Quelques pistes de solutions

Pour les trois chercheuses, aucun protocole n’était disponible dans les universités afin de connaître les ressources à portée de main pour faciliter la poursuite de leurs études. S’il existe quelques bourses de maternité à l’UdeM, elles sont proposées tous les deux ans et offrent une somme de 4?000 $, ce qui ne permet pas de répondre aux réels besoins des parents étudiants. Selon Jessica, un premier pas serait d’offrir des frais de garderie dans les remboursements de frais de colloque, afin de soulager le fardeau financier que vivent les parents en déplacement. « Aussi, le congé de maternité devrait être officiellement reconnu et on devrait cesser de le confondre avec un simple arrêt d’études », ajoute-t-elle. Cette suggestion est d’ailleurs partagée par Aude, qui propose en plus d’installer des aires d’allaitement dans les départements. Si l’UdeM offre déjà un système de garderie, Leïla le juge mal adapté à la demande. Elle souhaiterait plutôt une halte-garderie de quelques heures, afin de permettre aux étudiantes de participer à leurs séminaires. [NDLR: Un service de cet ordre est cependant offert par la FAÉCUM.]
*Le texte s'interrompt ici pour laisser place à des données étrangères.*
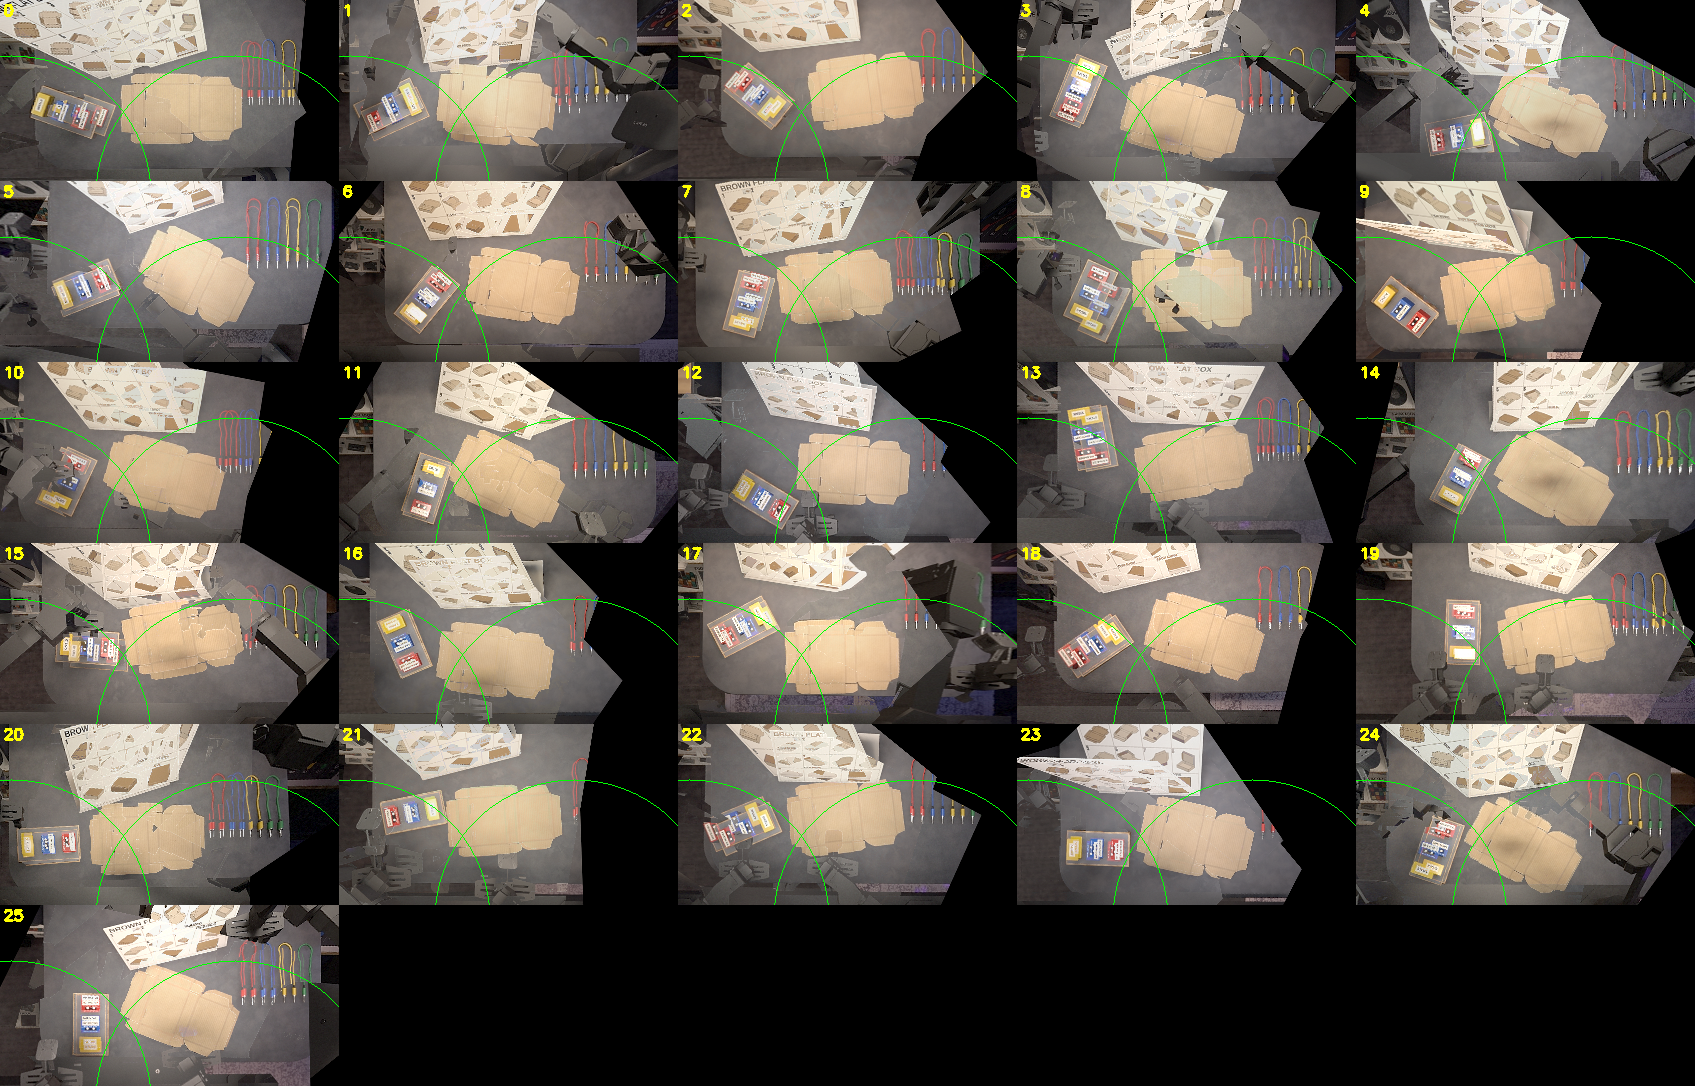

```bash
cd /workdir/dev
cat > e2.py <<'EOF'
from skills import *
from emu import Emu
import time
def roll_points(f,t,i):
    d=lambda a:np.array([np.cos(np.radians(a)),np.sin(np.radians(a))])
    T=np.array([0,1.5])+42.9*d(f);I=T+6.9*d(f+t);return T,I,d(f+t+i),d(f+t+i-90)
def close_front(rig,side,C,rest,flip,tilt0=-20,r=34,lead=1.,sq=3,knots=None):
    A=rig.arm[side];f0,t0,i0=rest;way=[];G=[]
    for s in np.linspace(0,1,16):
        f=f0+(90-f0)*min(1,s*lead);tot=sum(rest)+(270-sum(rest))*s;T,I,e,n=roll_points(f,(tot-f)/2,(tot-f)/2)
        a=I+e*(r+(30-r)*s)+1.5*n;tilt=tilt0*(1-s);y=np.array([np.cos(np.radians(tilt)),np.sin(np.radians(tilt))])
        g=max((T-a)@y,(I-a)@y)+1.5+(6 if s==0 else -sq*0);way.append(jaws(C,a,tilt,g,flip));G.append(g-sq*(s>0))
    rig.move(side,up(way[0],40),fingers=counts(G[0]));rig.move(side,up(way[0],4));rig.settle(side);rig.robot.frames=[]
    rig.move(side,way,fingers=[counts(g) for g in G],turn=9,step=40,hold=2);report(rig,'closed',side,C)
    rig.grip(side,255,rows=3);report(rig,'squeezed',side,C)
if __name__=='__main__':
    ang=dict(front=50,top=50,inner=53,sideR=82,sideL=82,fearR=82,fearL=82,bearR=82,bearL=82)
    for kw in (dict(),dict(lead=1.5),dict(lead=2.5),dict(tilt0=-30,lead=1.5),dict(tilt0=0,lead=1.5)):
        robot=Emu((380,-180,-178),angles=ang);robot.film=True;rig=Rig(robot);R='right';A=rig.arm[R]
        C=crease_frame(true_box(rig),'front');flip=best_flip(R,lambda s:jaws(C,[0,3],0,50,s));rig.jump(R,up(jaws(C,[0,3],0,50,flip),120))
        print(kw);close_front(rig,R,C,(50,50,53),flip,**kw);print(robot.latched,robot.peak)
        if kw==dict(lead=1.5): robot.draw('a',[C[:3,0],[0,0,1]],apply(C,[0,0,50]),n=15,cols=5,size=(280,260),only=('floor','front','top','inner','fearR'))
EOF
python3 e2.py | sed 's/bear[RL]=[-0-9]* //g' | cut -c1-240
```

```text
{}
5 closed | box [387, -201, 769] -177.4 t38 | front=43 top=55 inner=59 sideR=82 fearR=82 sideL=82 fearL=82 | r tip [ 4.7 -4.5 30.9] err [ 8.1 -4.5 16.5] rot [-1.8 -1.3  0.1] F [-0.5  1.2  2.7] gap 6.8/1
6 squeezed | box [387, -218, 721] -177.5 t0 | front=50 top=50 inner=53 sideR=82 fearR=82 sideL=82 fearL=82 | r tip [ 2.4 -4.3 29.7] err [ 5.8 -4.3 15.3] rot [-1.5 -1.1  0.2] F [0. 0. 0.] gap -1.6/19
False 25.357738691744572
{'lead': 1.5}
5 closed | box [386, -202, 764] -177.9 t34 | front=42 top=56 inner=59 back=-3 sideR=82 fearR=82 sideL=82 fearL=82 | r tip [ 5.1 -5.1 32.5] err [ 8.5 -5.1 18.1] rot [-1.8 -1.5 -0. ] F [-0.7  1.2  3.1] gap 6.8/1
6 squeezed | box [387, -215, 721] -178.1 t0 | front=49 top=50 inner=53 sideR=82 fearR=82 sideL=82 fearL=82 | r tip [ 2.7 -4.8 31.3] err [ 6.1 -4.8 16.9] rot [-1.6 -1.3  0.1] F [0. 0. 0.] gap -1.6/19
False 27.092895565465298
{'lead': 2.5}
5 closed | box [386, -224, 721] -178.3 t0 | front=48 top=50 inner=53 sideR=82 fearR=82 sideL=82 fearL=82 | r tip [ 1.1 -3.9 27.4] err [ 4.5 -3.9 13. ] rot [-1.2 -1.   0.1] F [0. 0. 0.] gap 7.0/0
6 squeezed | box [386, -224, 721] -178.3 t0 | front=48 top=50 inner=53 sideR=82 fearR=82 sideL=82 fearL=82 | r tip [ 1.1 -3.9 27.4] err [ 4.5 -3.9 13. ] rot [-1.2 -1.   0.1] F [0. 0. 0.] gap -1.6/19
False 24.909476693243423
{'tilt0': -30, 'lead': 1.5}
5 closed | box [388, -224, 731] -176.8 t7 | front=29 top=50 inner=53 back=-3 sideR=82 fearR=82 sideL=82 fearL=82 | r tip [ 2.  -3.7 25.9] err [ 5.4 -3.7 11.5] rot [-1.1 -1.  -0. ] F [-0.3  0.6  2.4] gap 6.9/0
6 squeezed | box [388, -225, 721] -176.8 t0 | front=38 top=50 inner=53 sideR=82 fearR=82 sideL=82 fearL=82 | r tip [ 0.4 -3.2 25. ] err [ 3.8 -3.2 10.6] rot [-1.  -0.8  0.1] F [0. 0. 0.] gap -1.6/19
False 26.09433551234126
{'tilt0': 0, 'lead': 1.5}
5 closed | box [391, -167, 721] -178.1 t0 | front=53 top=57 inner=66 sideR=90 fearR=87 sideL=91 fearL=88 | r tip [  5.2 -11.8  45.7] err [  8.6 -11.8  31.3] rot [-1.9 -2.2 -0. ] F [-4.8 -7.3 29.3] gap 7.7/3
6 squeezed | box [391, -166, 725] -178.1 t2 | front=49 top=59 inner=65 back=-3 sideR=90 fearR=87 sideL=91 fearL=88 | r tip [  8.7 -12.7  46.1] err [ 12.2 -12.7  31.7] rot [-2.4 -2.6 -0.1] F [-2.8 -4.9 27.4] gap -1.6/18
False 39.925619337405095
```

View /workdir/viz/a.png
Ces suggestions sont simples, efficaces, mais encore loin de la réalité actuelle. Parce que l’âge d’avoir des enfants correspond généralement à l’âge d’entrée aux études supérieures, il existe une nette inégalité entre les hommes et les femmes dans le milieu universitaire. Malgré les avancements des dernières années en ce qui a trait à l’équité de traitement entre les sexes, un fait se dégage : tant que les universités ne feront pas en sorte d’alléger le fardeau des étudiantes voulant devenir mères, un sexisme systémique quant à l’égalité des chances entre hommes et femmes continuera de se perpétrer et empêchera de briser, une bonne fois pour toutes, le plafond de verre.